As for what *good* it does to hate, that's an easy one. It does no good at all. Ever. Paint and clip and dress and modify your body all you want. Just don't hate it. And please, don't hate other people. Don't even hate your enemies. Just do what you can to go your own way, and let them go theirs.
Jesus is said to have said, "Do unto others as you would have them do unto you." Well, I would add to that, "Do unto yourself as you would have you do unto others." In other words, don't roll out the red carpet for everyone else and treat yourself like crap because you figure, "Hey, self-sacrifice is good thing, right?" I know some people think it is, but me, I think it's nasty business. Love all people, and treat all people fairly, and that includes yourself.
See? We're on the same page after all. :)
Nothing wrong with nudity. I frequently had to pull my breast out of my top to nurse the baby.now overtly being sexual and fondling your body.parts in public, imo is inappropriate and not something I want to see and certainly not my children.

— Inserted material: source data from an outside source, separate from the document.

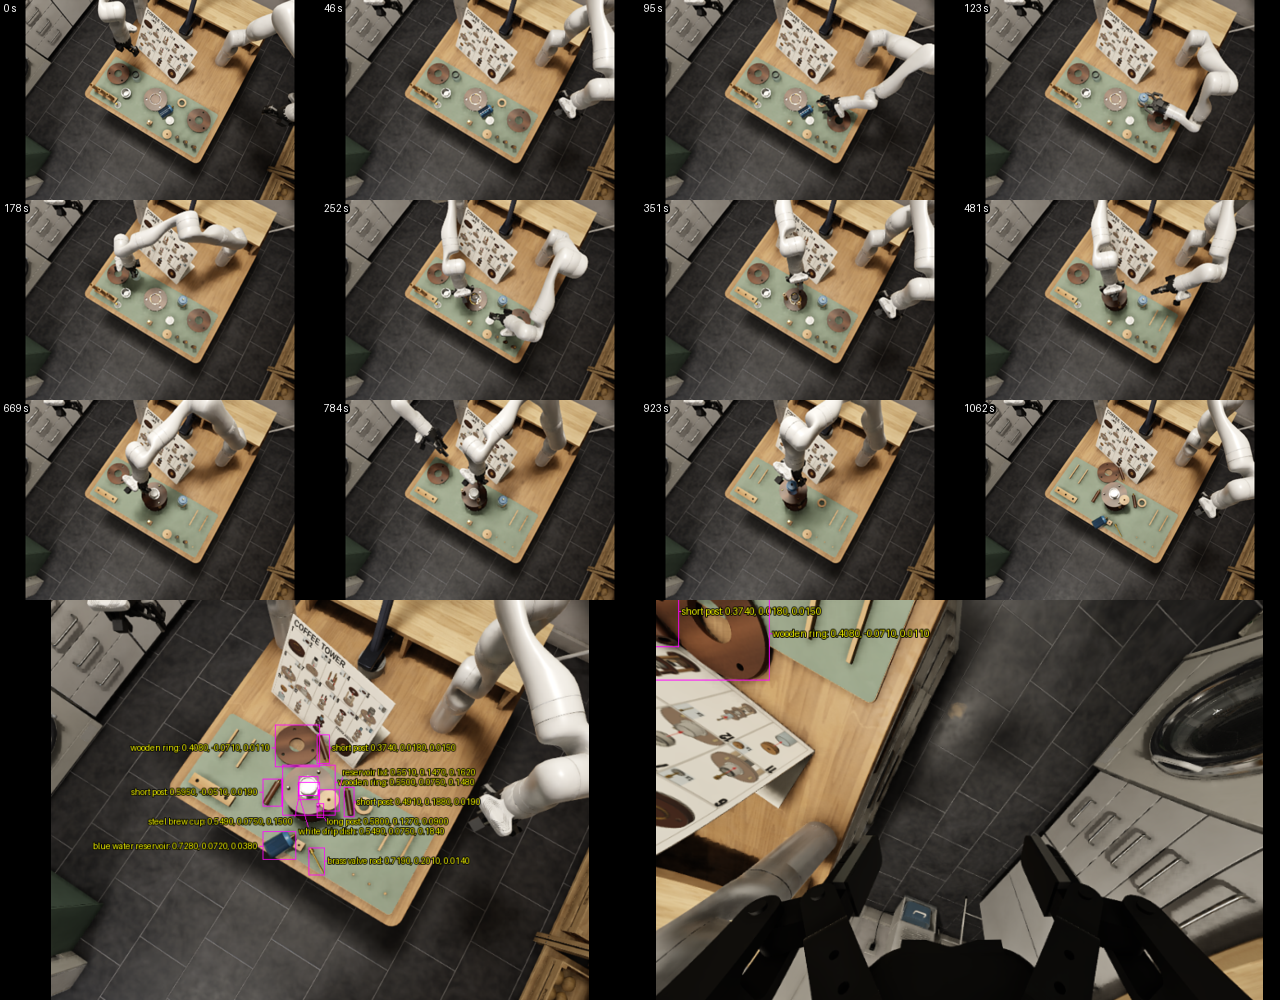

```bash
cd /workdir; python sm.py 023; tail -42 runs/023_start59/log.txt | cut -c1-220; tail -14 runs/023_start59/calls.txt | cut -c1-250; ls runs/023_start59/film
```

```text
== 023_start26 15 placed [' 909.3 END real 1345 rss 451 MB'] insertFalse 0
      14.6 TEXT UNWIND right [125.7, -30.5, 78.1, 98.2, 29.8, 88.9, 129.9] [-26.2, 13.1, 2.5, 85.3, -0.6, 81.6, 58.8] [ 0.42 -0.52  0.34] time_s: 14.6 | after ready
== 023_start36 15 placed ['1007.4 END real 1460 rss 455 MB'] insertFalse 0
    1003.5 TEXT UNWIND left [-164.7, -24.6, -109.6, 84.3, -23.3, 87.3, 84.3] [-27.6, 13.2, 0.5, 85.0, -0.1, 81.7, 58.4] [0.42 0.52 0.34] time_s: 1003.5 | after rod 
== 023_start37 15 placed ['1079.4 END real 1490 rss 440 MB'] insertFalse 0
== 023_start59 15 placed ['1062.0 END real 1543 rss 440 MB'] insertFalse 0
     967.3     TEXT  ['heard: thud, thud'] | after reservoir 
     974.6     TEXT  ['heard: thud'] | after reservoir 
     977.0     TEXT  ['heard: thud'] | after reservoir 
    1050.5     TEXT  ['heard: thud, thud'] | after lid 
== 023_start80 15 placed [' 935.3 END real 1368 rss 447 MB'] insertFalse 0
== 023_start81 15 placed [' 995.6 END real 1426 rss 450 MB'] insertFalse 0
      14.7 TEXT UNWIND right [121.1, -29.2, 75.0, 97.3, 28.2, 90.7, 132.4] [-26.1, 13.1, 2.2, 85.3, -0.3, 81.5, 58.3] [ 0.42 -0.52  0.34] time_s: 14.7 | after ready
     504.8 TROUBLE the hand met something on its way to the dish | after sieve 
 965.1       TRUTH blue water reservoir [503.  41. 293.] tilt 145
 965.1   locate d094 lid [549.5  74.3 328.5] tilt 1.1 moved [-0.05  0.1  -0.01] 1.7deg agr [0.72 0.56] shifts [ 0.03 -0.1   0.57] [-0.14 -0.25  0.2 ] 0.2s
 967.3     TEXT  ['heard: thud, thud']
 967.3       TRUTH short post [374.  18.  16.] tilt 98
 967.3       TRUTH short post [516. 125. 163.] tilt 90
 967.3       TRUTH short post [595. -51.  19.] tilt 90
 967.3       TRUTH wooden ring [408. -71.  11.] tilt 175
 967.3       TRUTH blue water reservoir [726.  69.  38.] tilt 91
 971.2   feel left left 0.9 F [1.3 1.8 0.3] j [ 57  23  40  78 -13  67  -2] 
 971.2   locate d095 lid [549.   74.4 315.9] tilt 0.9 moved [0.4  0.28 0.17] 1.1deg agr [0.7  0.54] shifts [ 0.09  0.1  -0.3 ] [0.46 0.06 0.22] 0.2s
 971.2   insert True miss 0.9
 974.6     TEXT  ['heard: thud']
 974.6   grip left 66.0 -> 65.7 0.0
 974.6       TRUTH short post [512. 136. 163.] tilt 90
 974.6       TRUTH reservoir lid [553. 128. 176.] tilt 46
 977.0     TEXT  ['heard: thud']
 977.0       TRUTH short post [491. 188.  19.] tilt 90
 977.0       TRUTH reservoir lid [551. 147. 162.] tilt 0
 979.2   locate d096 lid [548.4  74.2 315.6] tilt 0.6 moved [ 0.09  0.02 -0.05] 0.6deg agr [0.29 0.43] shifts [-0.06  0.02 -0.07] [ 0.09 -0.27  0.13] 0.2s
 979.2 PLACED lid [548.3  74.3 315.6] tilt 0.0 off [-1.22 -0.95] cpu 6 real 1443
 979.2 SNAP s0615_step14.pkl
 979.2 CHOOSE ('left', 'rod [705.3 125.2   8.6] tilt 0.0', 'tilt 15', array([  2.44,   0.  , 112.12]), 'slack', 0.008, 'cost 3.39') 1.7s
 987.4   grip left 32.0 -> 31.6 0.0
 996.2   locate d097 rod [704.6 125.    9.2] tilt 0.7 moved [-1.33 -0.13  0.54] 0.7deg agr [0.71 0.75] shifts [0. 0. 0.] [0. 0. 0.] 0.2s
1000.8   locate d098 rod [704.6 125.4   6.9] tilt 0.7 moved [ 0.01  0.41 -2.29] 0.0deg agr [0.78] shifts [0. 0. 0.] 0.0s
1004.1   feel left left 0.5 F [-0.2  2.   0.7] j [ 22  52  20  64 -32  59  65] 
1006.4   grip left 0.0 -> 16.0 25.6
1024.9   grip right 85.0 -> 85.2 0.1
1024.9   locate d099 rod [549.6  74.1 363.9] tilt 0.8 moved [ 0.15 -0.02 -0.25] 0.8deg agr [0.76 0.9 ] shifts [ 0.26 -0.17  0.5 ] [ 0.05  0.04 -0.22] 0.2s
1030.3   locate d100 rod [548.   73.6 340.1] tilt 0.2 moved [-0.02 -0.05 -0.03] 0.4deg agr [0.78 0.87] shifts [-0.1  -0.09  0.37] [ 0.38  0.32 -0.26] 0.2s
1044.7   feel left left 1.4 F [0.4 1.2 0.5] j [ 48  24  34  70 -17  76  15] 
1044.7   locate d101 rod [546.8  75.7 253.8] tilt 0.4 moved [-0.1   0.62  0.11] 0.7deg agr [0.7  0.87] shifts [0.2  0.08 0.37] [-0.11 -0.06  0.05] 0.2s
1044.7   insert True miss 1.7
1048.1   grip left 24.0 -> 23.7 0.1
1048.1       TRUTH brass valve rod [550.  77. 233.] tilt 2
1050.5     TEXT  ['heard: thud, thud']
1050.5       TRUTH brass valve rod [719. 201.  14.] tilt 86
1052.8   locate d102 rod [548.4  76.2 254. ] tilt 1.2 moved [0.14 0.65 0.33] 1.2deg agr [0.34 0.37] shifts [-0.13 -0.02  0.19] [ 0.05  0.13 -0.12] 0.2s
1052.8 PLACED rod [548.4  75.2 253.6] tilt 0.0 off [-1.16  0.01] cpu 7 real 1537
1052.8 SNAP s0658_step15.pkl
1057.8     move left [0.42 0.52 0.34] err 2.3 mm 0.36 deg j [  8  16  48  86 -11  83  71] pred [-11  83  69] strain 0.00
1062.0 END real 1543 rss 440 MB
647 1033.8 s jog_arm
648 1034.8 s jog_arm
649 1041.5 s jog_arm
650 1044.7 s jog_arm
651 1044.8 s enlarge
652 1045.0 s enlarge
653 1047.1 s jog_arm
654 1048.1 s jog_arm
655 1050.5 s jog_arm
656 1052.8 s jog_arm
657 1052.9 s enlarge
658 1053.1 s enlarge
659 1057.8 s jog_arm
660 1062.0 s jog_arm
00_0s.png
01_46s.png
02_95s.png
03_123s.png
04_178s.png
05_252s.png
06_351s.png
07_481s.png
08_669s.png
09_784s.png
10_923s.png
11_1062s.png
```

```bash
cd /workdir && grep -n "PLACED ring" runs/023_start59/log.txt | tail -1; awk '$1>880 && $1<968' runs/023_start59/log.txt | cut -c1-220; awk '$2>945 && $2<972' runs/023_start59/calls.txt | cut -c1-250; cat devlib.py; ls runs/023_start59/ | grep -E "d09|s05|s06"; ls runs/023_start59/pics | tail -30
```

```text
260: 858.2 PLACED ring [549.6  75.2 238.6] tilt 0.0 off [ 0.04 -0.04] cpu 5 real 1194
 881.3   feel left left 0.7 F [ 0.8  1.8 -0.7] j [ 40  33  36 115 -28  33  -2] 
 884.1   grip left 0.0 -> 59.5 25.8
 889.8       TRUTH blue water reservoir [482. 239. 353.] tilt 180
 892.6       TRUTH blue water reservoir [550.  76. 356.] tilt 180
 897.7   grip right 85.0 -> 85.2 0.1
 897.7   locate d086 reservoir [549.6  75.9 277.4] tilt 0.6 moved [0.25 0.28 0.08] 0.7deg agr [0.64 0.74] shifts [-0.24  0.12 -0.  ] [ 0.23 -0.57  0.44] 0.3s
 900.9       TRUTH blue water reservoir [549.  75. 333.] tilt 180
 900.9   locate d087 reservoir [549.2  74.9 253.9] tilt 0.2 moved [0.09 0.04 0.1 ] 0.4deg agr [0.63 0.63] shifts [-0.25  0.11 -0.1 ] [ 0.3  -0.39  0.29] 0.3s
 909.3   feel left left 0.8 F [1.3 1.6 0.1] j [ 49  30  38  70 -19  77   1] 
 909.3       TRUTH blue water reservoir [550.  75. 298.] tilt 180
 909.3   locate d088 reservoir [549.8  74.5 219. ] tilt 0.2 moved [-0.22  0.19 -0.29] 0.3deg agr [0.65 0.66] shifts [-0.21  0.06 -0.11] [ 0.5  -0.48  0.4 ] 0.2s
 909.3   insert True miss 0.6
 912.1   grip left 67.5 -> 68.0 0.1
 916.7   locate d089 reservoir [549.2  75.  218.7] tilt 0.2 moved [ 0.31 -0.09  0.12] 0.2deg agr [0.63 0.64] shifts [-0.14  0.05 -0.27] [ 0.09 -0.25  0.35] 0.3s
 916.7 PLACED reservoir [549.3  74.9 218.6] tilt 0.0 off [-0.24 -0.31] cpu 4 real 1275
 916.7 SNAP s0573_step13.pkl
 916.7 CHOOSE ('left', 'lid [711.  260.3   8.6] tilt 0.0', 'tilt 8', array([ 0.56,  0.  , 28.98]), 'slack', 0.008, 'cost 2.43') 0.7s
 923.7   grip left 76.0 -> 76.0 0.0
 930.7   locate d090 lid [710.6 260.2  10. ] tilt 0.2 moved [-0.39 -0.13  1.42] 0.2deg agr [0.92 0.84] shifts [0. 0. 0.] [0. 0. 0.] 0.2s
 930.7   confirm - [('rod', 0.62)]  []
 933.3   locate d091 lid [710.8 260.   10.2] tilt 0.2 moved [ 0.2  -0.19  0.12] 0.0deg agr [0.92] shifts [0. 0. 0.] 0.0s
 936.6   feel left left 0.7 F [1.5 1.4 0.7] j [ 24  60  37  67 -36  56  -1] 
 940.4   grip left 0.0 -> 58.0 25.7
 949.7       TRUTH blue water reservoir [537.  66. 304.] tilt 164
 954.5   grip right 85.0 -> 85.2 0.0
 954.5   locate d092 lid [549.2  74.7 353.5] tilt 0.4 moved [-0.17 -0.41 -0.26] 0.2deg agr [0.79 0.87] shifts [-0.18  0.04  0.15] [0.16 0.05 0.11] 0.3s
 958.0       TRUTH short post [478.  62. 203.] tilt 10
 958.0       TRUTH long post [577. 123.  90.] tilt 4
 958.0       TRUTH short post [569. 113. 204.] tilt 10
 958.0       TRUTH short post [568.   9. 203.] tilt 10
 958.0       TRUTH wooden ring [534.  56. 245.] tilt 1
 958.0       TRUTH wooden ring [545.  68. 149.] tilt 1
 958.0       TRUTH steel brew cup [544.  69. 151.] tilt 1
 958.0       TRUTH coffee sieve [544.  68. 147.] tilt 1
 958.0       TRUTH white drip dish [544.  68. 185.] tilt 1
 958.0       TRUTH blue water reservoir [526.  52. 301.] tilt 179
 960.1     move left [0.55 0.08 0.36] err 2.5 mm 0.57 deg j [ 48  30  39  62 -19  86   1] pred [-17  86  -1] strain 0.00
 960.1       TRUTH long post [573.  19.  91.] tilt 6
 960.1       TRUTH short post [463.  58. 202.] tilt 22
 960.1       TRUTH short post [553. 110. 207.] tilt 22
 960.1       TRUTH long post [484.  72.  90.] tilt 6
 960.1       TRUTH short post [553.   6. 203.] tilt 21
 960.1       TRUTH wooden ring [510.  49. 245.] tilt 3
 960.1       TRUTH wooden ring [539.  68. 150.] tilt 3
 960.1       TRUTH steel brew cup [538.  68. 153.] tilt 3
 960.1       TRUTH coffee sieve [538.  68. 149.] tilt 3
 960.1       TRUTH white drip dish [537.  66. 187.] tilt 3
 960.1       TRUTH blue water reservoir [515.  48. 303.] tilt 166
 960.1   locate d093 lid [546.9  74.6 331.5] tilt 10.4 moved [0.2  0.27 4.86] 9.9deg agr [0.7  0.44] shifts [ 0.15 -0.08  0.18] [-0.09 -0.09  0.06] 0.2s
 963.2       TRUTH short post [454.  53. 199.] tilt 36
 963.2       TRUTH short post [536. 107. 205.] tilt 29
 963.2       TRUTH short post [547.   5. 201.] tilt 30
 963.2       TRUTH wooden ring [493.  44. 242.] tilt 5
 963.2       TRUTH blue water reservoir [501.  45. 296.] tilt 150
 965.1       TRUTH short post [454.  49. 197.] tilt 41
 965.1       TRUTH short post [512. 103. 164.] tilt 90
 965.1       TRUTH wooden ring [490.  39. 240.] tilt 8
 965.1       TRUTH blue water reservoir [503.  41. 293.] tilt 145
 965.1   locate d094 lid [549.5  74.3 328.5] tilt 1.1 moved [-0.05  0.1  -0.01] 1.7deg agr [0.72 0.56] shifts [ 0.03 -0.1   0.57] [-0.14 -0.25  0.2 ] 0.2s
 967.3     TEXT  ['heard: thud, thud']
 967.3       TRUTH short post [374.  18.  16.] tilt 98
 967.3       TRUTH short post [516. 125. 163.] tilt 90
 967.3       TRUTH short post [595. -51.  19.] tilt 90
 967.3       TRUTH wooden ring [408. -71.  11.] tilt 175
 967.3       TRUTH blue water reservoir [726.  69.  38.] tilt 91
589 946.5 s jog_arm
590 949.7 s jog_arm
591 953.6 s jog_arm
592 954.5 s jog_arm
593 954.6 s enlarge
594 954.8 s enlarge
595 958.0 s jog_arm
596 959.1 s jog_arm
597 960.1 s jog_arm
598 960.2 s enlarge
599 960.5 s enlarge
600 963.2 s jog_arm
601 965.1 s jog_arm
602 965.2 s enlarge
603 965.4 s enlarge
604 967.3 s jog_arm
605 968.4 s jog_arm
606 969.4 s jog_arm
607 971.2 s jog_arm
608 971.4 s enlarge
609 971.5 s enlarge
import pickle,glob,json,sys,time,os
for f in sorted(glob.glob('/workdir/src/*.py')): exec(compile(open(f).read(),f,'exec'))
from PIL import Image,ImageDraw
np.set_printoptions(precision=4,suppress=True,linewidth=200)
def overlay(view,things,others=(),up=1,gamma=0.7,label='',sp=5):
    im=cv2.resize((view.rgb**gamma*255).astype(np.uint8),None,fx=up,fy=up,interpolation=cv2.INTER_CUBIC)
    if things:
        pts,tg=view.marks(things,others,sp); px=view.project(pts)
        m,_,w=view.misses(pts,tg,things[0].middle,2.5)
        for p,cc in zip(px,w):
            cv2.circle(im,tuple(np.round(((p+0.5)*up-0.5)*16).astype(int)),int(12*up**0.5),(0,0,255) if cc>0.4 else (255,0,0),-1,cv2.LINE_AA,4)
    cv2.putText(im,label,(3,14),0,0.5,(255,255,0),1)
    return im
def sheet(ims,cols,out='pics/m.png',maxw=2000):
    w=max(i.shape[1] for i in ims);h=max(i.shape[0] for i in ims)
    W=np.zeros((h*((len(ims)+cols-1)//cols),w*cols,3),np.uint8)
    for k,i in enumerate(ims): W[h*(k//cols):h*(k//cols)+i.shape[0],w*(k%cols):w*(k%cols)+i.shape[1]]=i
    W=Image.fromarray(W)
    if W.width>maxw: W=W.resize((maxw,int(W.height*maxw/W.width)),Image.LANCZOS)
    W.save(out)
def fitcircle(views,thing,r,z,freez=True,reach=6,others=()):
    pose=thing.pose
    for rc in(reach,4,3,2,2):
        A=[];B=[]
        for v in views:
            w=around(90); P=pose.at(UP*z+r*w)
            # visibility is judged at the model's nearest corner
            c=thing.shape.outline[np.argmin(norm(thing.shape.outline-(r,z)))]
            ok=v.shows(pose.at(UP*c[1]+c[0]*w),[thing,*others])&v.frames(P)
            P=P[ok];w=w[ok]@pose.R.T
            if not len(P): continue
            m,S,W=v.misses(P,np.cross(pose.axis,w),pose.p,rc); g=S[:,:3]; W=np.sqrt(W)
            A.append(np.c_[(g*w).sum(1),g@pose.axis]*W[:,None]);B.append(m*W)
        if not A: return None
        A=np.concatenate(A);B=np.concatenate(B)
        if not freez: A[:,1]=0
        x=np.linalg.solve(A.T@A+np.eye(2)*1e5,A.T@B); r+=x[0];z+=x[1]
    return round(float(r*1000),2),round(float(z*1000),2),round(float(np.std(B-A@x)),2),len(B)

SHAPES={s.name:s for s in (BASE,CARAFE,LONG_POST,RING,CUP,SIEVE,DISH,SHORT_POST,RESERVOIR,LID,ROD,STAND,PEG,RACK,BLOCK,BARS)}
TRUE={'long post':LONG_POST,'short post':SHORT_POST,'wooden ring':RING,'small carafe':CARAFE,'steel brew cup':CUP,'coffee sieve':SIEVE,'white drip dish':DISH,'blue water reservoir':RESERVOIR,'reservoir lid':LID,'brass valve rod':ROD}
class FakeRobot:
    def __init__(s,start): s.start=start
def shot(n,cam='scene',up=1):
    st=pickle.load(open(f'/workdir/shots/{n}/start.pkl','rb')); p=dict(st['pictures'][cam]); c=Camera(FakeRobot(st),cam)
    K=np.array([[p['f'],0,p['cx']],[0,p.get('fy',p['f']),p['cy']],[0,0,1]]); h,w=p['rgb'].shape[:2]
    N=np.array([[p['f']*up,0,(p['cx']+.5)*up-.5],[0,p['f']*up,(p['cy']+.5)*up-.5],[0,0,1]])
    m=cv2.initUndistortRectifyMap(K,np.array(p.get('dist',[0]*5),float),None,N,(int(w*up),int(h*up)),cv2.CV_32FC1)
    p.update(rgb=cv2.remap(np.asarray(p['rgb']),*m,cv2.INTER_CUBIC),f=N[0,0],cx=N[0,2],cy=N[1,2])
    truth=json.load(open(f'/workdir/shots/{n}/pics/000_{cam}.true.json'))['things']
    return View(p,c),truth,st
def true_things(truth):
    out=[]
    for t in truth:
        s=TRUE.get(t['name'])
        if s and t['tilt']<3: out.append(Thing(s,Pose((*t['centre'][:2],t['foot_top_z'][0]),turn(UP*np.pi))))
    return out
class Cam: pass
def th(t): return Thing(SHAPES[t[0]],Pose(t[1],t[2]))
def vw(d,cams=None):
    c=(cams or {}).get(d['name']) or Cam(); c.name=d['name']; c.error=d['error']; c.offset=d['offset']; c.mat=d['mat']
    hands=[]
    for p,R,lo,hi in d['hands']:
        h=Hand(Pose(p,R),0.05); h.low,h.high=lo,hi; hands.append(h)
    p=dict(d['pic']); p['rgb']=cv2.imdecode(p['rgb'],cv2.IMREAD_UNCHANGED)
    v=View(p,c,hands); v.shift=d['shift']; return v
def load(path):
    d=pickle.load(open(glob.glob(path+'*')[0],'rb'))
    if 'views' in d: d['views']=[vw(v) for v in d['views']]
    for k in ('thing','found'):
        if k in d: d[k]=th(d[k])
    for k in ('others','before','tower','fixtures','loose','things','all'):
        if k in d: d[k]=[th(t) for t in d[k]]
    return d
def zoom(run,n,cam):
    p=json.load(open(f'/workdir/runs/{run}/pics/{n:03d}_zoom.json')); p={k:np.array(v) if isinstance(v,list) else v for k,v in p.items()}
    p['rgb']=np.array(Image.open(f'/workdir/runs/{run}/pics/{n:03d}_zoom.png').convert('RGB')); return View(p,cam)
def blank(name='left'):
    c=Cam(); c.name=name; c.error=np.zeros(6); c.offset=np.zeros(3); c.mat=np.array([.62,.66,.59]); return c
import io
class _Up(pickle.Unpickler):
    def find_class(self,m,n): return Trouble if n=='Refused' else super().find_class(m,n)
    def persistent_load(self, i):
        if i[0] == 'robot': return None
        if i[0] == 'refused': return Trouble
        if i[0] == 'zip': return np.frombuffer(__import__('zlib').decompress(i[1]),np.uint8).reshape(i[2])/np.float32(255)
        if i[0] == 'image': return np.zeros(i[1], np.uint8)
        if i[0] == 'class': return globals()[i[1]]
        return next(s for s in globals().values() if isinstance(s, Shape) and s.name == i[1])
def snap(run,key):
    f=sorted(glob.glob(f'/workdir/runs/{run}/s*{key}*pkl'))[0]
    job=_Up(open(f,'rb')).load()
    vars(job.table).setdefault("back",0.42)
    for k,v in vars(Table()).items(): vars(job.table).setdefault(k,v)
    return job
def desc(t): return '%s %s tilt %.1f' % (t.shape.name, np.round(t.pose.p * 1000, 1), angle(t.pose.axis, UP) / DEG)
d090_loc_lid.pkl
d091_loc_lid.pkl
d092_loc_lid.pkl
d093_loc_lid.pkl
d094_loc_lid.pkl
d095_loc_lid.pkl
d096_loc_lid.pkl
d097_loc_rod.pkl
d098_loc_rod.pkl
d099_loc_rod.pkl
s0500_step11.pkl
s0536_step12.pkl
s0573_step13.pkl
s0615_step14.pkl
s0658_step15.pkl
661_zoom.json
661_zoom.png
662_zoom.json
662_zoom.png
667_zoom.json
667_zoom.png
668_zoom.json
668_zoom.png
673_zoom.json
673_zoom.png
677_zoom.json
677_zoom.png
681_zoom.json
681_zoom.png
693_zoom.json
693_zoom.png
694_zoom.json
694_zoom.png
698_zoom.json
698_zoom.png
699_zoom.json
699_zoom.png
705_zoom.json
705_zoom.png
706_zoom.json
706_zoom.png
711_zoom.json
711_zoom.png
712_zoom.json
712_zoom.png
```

How are we or any one to decide what is sexual?~
Some people would say the mere act of you breastfeeding is sexual because you "must" feel pleasure from it.~
You see how our own perceptions of some thing regardless of how it actually is can twist our own view of some thing?~ Especially when we just assume things without even bothering to ask how it is really is.~
Are we, then, opening the can of worms of whether sex in public is okay?
Re: public nudity ... some people say it's enough to practice nudity at home or in designated areas (e.g. nude beaches or whatever). I don't know whether to legalize nudity for *all* locations. Right now it would probably be too soon. Most people aren't ready for it.
Re: breastfeeding in public ... fine by me (as contraversial as it obviously is). Is it sexual? Don't know. Not a woman. Not an expert on these things. I guess even if it is sexual, I still think most people are, well, *ready enough* to start getting used to it.
Most questions about sex, or questions with arguably sexual connotations, strike me as a little messy, and since they can't all be left unanswered, sometimes you have to piece together a messy answer to make a truce with the messy question.
Consent, for example, is a complicated subject in my mind. Notice how countries all over the world (and even different states in the United States) have the age of consent set, well, all over the place, frankly. And is it safe to assume that an adult can give informed consent? I don't know; what about "polygamous" cults that use brainwashing to get their members to consent to it? or what about anyone who was sexually abused as a child; doesn't that impair their ability to give reliable consent? Heck, some people argue that DADT arrangements don't count as "real" consent.
Can we argue that kissing (especially on the lips) is sexual? hand-holding? putting one's hand on another person's butt? Lots of room for disagreement about where to draw the line from what I can tell.
At this time -- in this generation -- my opinion is that lots of folks are so unready to see (out-and-out) sex in public (let alone share the sight with their kids) that it isn't fair to impose it upon them. Which means that we'll be dealing with some messy questions for quite awhile.
Will it ever be "okay" to expose kids (of what age?) to the sight of out-and-out sex anywhere? Uh, I don't even want to touch that question.
I sense a big ol' contraversy brewing. Crap.